No lombo de seu fiel alazão
Entre sol, ventos, chuvas e trovão
Oficio sagrado que do pai herdou
Cumpre sina na lida de mercador.
Em conhecida fazenda certo dia
Quando a noite com chuva entrou
Nenhuma atenção lhe foi dada
Mas um alvoroço lhe justificou.
A esposa do fazendeiro em agonia
Em dores de parto difícil encontrou
A mulher num “morria e não morria”
Nada resolvia, nem mesmo o doutor.
Disposto a ajudar, o caixeiro falou
Tenho aqui em um de minhas malas
Amuleto bão!
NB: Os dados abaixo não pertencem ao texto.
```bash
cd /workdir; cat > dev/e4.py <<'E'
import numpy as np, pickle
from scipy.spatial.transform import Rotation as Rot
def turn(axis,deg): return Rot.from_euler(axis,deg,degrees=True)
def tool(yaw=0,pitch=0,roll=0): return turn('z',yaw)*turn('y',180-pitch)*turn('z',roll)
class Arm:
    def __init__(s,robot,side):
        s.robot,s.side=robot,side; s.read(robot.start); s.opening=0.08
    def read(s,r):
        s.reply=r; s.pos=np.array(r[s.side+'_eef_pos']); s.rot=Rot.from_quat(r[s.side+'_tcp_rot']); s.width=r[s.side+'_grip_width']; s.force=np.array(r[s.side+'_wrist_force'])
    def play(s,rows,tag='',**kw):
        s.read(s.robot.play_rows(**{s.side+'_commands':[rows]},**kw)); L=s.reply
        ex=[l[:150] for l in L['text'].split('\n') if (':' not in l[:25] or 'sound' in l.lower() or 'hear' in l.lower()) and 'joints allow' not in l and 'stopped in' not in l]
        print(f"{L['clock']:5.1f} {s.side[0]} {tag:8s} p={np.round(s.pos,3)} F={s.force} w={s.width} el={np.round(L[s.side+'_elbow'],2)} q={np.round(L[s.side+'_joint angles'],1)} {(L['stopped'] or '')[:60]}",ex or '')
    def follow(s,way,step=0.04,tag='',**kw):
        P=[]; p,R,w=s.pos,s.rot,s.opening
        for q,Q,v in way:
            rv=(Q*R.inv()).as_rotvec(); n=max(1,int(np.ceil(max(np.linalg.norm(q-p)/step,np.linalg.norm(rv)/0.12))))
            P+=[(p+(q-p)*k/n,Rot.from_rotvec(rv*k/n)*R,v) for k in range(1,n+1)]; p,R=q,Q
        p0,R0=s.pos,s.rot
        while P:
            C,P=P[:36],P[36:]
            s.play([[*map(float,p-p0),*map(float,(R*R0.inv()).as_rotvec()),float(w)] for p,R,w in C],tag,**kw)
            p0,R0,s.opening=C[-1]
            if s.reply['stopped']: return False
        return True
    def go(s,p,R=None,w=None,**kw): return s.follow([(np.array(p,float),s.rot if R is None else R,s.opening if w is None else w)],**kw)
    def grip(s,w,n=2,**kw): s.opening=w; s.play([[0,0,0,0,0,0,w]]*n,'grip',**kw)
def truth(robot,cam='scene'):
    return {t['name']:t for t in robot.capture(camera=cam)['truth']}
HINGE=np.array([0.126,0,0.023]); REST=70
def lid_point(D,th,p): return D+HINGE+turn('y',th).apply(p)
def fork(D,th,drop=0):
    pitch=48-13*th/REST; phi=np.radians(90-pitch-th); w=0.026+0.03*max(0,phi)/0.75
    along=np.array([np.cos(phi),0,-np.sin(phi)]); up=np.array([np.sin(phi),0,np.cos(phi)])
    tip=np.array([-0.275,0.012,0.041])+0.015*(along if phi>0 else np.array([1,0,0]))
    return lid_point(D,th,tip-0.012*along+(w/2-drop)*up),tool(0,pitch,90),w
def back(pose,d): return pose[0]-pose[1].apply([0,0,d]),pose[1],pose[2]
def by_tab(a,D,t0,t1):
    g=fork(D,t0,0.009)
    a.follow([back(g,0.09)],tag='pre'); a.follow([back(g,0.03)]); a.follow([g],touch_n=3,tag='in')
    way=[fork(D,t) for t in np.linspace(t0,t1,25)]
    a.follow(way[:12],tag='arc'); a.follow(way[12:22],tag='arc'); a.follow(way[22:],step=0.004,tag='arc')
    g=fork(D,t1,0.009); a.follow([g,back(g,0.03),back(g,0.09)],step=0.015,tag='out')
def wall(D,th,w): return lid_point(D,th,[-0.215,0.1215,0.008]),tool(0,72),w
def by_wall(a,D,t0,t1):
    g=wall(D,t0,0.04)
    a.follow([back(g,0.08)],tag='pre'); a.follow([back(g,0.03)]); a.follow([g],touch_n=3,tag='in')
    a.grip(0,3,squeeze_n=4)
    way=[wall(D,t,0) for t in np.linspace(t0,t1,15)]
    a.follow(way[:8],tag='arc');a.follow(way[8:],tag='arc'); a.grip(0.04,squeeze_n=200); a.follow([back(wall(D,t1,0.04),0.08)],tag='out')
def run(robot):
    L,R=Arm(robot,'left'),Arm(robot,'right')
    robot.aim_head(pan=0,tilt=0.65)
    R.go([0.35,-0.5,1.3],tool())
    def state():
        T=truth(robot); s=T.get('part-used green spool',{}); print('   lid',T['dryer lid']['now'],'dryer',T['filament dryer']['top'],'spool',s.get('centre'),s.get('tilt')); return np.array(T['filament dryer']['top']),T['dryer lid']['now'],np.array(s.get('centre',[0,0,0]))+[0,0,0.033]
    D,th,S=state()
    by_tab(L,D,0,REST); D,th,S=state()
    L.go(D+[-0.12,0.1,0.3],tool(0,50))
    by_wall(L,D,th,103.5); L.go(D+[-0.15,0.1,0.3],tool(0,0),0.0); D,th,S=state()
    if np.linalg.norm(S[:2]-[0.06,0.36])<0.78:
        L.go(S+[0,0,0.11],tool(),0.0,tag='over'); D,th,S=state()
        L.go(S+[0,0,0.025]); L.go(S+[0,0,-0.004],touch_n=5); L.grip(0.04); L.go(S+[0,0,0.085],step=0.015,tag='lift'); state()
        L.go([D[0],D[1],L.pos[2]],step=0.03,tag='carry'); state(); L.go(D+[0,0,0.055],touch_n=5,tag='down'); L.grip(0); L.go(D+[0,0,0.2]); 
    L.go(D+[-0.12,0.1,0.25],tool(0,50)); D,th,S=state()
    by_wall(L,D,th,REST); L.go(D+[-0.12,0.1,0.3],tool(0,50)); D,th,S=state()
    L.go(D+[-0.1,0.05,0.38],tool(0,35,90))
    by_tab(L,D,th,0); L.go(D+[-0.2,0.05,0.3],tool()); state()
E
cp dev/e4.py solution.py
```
Forte, santo e protetor
Oração amarradinha, um patuá doutor!
Como na longa agonia, nada resolvia
Custava nada tentar e experimentar
O patuá supersticioso e enternecido
Finalmente fez a Dona feliz, a luz dar.
Aquela oração de fé empatuada
Colocada no pescoço da parturida
Na mesma hora como um milagre
Cessaram dores com criança parida.
Logo a após alvoroço de feliz fim
Quis o pai, o senhor fazendeiro
Pagar os préstimos ao caixeiro
Que recusou explicando assim
Com gosto e sem custo algum
Faço de bom coração sem paga
Valeu foi ver ela e o senhor feliz
E a criança agora amamentada
Mas o fazendeiro com satisfação
Comprou tudo da mala do caixeiro
Deu-lhe pouso banho e refeição
Ao cavalo água e feno no barracão
Noutro dia, satisfeito amanhecido
Agradeceu gentilezas e despediu-se
Mas não sem antes, muito recomendar
Por nada no mundo, abram o patuá!
Voltaria ao final de bom resguardo
Tomaria de volta para outros curar
O saquinho que preso num barbante
No pescoço da mãe ficaria a guardar.
Como havia dito e prometido
Retornaram caixeiro e alazão
Pedindo ansioso logo de volta
O patuá amarrado no cordão.
Depois de contadas as novidades
Quitandas e bebericadas de café
Reservou-se num canto com o patuá
Descoseu-o com muito cuidado.
Pegou o papel ali dentro dobrado
Abriu-o tremendo, quase aflito
Para ler o que estava escrito
Respirou fundo e leu todo o teor:
“Havendo pouso e comida,
Para mim e meu alazão,
A mim pouco me importa,
Se a mulher parir ou não!”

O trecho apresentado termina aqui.